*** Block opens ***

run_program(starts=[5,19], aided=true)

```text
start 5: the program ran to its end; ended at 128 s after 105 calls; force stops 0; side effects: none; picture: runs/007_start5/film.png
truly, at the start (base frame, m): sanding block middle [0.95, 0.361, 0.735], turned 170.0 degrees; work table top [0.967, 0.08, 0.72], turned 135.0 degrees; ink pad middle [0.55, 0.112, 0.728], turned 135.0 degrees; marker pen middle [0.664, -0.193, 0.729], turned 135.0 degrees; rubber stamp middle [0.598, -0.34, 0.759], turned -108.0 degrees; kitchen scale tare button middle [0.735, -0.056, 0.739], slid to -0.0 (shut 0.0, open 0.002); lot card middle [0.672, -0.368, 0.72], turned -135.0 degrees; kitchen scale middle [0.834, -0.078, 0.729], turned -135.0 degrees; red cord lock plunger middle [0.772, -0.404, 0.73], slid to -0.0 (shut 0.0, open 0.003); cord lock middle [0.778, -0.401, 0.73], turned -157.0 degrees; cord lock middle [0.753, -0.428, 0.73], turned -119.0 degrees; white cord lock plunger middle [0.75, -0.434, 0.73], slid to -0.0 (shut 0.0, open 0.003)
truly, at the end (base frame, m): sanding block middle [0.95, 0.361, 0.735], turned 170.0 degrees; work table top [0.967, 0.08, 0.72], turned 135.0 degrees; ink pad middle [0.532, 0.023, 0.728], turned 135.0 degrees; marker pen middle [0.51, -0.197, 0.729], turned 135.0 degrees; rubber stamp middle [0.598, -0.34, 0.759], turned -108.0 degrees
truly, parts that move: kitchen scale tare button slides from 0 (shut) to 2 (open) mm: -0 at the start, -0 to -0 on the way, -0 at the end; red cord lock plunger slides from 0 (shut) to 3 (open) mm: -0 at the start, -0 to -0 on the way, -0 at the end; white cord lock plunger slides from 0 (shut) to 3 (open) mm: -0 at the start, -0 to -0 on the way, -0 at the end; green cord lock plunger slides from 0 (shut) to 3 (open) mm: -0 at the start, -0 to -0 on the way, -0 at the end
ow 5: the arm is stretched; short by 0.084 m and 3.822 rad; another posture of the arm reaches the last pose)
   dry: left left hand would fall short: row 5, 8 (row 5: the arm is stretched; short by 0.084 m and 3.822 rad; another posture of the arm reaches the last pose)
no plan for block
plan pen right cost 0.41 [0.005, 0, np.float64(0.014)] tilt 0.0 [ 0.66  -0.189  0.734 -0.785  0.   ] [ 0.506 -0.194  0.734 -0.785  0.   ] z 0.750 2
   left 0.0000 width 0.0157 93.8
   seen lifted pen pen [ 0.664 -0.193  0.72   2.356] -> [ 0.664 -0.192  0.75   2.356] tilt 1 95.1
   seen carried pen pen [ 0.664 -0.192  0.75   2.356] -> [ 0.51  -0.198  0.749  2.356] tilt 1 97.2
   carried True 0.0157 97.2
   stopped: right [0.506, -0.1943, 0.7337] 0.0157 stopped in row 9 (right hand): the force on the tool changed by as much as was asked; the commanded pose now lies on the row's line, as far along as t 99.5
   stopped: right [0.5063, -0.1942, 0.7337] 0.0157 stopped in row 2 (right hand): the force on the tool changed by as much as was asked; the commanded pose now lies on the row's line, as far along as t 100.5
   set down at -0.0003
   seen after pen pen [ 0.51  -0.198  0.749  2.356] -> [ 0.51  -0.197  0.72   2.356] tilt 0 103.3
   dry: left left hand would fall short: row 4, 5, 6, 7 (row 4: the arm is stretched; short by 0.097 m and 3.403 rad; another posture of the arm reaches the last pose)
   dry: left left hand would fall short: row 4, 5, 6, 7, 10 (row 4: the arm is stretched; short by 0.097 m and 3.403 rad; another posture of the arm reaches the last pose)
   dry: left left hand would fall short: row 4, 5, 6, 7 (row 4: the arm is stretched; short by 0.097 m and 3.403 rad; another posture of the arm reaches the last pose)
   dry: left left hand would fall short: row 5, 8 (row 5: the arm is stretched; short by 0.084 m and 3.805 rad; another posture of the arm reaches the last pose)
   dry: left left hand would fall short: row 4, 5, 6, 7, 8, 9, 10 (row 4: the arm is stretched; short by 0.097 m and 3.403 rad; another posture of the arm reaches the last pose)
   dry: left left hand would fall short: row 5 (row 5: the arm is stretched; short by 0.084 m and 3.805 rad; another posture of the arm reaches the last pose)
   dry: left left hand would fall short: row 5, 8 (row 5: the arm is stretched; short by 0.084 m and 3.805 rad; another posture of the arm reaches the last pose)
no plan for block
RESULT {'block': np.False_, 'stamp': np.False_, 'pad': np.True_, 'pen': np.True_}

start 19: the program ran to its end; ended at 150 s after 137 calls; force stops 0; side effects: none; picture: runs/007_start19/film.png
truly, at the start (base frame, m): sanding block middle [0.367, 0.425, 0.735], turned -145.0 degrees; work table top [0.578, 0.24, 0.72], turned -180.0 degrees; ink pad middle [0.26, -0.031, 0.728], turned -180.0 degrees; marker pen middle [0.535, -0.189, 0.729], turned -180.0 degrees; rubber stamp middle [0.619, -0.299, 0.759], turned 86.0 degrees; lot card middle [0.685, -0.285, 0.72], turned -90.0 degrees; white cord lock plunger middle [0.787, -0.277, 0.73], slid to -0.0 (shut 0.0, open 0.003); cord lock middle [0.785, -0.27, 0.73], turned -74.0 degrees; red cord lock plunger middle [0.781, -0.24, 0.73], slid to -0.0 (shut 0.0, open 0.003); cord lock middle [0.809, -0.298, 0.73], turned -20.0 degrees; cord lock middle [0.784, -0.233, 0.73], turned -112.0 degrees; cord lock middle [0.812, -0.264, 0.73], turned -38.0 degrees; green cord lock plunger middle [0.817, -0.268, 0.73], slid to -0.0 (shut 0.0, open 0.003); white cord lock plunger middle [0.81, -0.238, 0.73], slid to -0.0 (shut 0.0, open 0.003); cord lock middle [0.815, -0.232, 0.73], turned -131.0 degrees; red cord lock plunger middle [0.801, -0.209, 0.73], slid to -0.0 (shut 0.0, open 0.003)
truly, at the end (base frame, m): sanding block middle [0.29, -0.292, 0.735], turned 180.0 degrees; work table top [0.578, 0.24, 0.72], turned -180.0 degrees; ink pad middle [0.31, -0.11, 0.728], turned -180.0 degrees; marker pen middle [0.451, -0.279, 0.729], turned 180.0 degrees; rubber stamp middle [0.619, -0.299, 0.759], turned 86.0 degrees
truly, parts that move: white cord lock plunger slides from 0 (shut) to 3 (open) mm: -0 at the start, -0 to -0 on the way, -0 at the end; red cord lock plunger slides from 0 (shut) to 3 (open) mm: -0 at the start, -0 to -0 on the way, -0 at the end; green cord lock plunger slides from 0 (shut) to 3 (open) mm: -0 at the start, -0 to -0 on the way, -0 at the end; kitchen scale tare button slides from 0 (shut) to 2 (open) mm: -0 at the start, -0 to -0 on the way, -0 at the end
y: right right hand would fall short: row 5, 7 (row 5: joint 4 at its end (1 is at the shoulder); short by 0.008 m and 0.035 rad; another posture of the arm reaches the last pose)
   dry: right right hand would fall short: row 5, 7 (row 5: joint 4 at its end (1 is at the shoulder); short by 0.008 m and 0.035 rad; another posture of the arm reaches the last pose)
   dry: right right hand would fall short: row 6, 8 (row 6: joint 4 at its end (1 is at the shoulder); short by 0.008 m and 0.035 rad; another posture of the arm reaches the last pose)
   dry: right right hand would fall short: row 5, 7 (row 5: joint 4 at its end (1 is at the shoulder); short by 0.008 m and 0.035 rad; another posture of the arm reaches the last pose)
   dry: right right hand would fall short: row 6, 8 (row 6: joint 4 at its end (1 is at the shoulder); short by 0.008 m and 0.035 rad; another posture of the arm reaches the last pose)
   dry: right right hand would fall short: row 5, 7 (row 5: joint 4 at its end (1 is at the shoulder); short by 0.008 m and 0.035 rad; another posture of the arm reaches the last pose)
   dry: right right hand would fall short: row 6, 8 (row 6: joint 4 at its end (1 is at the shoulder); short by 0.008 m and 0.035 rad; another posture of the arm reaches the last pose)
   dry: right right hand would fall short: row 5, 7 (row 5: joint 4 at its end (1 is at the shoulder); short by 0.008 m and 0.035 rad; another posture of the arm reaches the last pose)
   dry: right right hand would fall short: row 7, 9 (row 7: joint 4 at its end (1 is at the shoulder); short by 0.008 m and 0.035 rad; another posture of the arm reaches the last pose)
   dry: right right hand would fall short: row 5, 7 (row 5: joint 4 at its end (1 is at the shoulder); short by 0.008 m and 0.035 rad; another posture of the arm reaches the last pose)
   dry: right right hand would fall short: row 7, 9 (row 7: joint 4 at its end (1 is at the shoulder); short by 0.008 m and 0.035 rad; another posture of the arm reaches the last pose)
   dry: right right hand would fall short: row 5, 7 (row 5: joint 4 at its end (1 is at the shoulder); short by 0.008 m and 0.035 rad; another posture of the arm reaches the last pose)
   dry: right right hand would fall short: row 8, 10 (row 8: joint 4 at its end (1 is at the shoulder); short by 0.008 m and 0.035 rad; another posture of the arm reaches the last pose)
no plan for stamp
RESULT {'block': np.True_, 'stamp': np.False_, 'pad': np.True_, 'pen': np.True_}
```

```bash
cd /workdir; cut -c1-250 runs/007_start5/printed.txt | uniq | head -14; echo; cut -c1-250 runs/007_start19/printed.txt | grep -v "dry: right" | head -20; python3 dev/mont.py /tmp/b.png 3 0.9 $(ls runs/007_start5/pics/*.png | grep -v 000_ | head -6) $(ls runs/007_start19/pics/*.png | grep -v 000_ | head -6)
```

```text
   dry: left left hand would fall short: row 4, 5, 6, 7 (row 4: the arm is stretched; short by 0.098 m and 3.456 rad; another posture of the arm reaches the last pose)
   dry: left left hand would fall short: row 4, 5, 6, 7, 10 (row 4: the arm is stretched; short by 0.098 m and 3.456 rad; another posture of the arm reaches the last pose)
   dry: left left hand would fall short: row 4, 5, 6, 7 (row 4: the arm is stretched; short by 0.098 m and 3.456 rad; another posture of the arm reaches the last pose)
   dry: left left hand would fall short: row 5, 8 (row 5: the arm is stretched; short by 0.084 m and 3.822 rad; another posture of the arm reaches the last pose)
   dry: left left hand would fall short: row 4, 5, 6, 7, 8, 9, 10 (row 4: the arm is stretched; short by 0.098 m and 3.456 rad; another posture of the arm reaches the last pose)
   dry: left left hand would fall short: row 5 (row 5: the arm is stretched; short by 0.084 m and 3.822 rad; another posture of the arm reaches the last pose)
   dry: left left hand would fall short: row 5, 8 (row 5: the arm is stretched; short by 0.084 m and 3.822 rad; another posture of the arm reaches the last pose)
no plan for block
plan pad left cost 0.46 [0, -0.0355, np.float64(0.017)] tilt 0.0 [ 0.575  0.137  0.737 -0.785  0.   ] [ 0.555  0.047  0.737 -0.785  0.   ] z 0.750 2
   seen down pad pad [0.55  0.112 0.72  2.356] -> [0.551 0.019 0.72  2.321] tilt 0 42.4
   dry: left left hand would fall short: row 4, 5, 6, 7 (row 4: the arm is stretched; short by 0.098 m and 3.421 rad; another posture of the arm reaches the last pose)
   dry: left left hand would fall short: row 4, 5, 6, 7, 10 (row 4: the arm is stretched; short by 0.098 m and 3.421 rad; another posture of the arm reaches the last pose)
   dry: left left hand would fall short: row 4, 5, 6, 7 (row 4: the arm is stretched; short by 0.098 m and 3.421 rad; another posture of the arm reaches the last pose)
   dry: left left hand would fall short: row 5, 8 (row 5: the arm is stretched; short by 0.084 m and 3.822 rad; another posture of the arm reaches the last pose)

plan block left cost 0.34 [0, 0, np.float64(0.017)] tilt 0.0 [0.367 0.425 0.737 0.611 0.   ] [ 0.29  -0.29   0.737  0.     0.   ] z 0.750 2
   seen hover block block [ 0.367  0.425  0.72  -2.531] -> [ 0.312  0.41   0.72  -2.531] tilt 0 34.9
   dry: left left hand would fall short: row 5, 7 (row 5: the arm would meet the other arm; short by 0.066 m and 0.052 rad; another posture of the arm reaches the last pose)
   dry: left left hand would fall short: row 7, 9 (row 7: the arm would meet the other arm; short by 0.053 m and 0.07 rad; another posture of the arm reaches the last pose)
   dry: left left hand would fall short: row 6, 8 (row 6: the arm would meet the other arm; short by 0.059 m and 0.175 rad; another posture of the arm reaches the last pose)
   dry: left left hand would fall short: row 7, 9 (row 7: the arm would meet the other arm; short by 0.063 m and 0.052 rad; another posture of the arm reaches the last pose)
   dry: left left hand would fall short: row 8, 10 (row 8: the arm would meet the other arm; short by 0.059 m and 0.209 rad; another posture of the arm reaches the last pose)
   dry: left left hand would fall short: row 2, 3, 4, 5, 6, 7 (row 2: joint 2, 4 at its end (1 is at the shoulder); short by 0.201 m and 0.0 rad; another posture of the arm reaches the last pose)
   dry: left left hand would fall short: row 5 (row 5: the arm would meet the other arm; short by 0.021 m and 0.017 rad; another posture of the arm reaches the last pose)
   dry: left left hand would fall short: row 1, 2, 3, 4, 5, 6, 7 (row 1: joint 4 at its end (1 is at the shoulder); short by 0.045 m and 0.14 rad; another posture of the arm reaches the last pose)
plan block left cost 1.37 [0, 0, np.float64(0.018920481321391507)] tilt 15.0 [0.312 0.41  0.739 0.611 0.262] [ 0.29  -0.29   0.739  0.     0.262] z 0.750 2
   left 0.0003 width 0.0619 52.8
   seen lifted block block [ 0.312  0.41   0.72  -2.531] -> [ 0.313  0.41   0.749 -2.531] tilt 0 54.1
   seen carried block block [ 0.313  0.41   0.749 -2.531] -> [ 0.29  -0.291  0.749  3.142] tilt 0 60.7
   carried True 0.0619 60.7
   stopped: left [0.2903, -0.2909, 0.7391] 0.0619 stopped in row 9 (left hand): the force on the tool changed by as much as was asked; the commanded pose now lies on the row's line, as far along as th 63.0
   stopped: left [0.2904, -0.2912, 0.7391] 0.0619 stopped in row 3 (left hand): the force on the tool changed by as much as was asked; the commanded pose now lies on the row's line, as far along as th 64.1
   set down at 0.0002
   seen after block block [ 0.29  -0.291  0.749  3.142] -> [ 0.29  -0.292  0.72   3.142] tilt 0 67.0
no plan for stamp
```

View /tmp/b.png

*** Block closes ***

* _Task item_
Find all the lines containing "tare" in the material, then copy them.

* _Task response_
truly, at the start (base frame, m): sanding block middle [0.95, 0.361, 0.735], turned 170.0 degrees; work table top [0.967, 0.08, 0.72], turned 135.0 degrees; ink pad middle [0.55, 0.112, 0.728], turned 135.0 degrees; marker pen middle [0.664, -0.193, 0.729], turned 135.0 degrees; rubber stamp middle [0.598, -0.34, 0.759], turned -108.0 degrees; kitchen scale tare button middle [0.735, -0.056, 0.739], slid to -0.0 (shut 0.0, open 0.002); lot card middle [0.672, -0.368, 0.72], turned -135.0 degrees; kitchen scale middle [0.834, -0.078, 0.729], turned -135.0 degrees; red cord lock plunger middle [0.772, -0.404, 0.73], slid to -0.0 (shut 0.0, open 0.003); cord lock middle [0.778, -0.401, 0.73], turned -157.0 degrees; cord lock middle [0.753, -0.428, 0.73], turned -119.0 degrees; white cord lock plunger middle [0.75, -0.434, 0.73], slid to -0.0 (shut 0.0, open 0.003)
truly, parts that move: kitchen scale tare button slides from 0 (shut) to 2 (open) mm: -0 at the start, -0 to -0 on the way, -0 at the end; red cord lock plunger slides from 0 (shut) to 3 (open) mm: -0 at the start, -0 to -0 on the way, -0 at the end; white cord lock plunger slides from 0 (shut) to 3 (open) mm: -0 at the start, -0 to -0 on the way, -0 at the end; green cord lock plunger slides from 0 (shut) to 3 (open) mm: -0 at the start, -0 to -0 on the way, -0 at the end
truly, parts that move: white cord lock plunger slides from 0 (shut) to 3 (open) mm: -0 at the start, -0 to -0 on the way, -0 at the end; red cord lock plunger slides from 0 (shut) to 3 (open) mm: -0 at the start, -0 to -0 on the way, -0 at the end; green cord lock plunger slides from 0 (shut) to 3 (open) mm: -0 at the start, -0 to -0 on the way, -0 at the end; kitchen scale tare button slides from 0 (shut) to 2 (open) mm: -0 at the start, -0 to -0 on the way, -0 at the end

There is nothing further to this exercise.